Transformer-based models have become state-of-the-art tools in various machine learning tasks, including time series classification, yet their complexity makes understanding their internal decision-making challenging. Existing explainability methods often focus on input-output attributions, leaving the internal mechanisms largely opaque. This paper addresses this gap by adapting various Mechanistic Interpretability techniques; activation patching, attention saliency, and sparse autoencoders, from NLP to transformer architectures designed explicitly for time series classification. We systematically probe the internal causal roles of individual attention heads and timesteps, revealing causal structures within these models. Through experimentation on a benchmark time series dataset, we construct causal graphs illustrating how information propagates internally, highlighting key attention heads and temporal positions driving correct classifications. Additionally, we demonstrate the potential of sparse autoencoders for uncovering interpretable latent features. Our findings provide both methodological contributions to transformer interpretability and novel insights into the functional mechanics underlying transformer performance in time series classification tasks.

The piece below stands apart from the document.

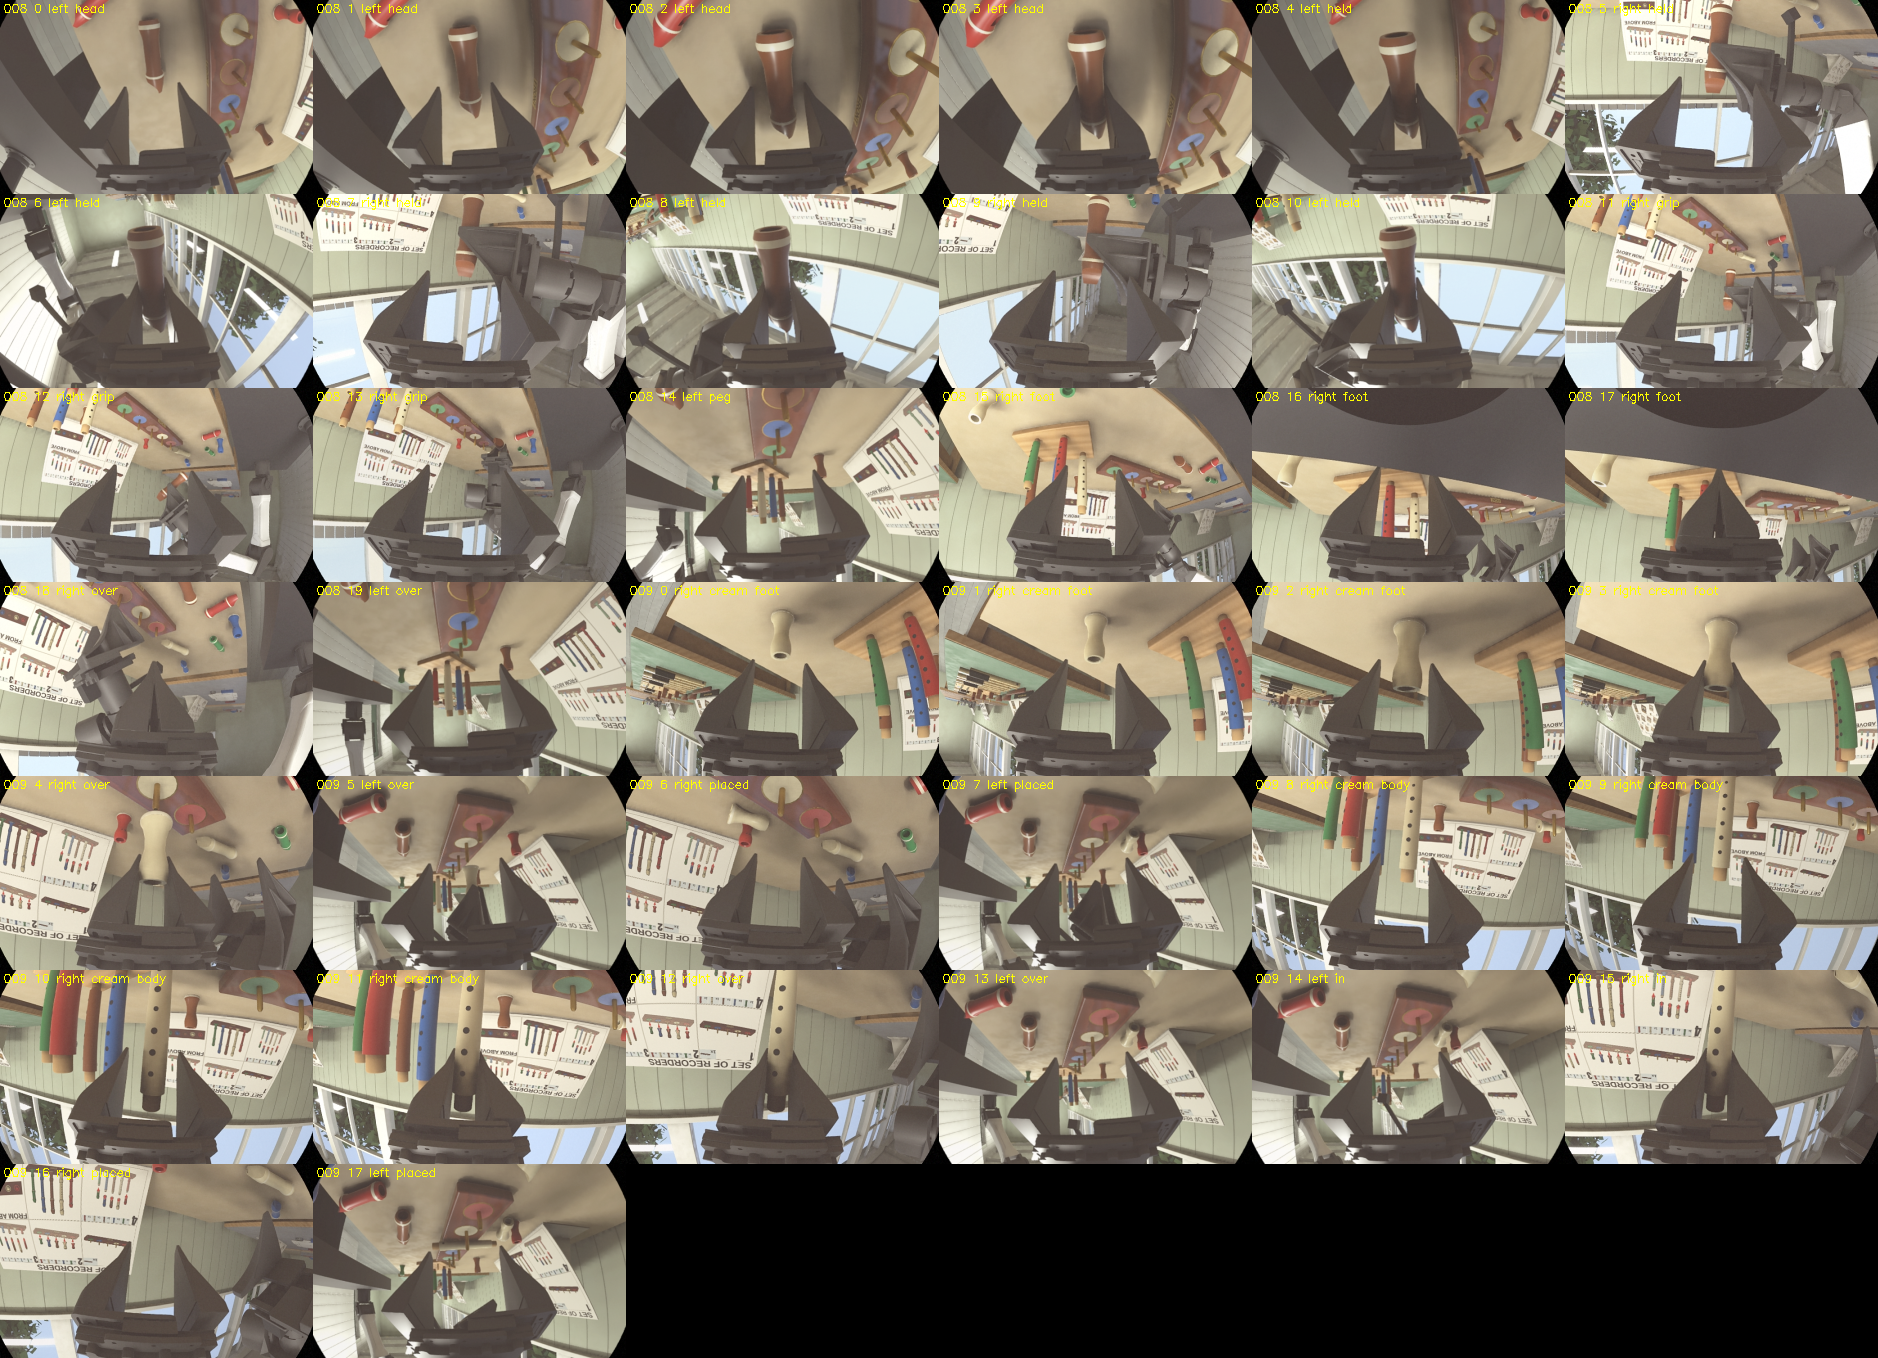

翻译：基于Transformer的模型已成为包括时间序列分类在内的多种机器学习任务中的先进工具，但其复杂性使得理解其内部决策过程具有挑战性。现有的可解释性方法通常侧重于输入-输出归因，导致内部机制在很大程度上仍不透明。本文通过将多种机制可解释性技术——包括激活修补、注意力显著性和稀疏自编码器——从自然语言处理领域迁移至专为时间序列分类设计的Transformer架构，以填补这一空白。我们系统地探究了单个注意力头和时间步的内部因果作用，揭示了这些模型内部的因果结构。通过在基准时间序列数据集上的实验，我们构建了因果图以说明信息如何在内部传播，并突出了驱动正确分类的关键注意力头和时间位置。此外，我们还展示了稀疏自编码器在揭示可解释潜在特征方面的潜力。我们的研究结果为Transformer的可解释性提供了方法论贡献，并对Transformer在时间序列分类任务中性能的功能机制提供了新的见解。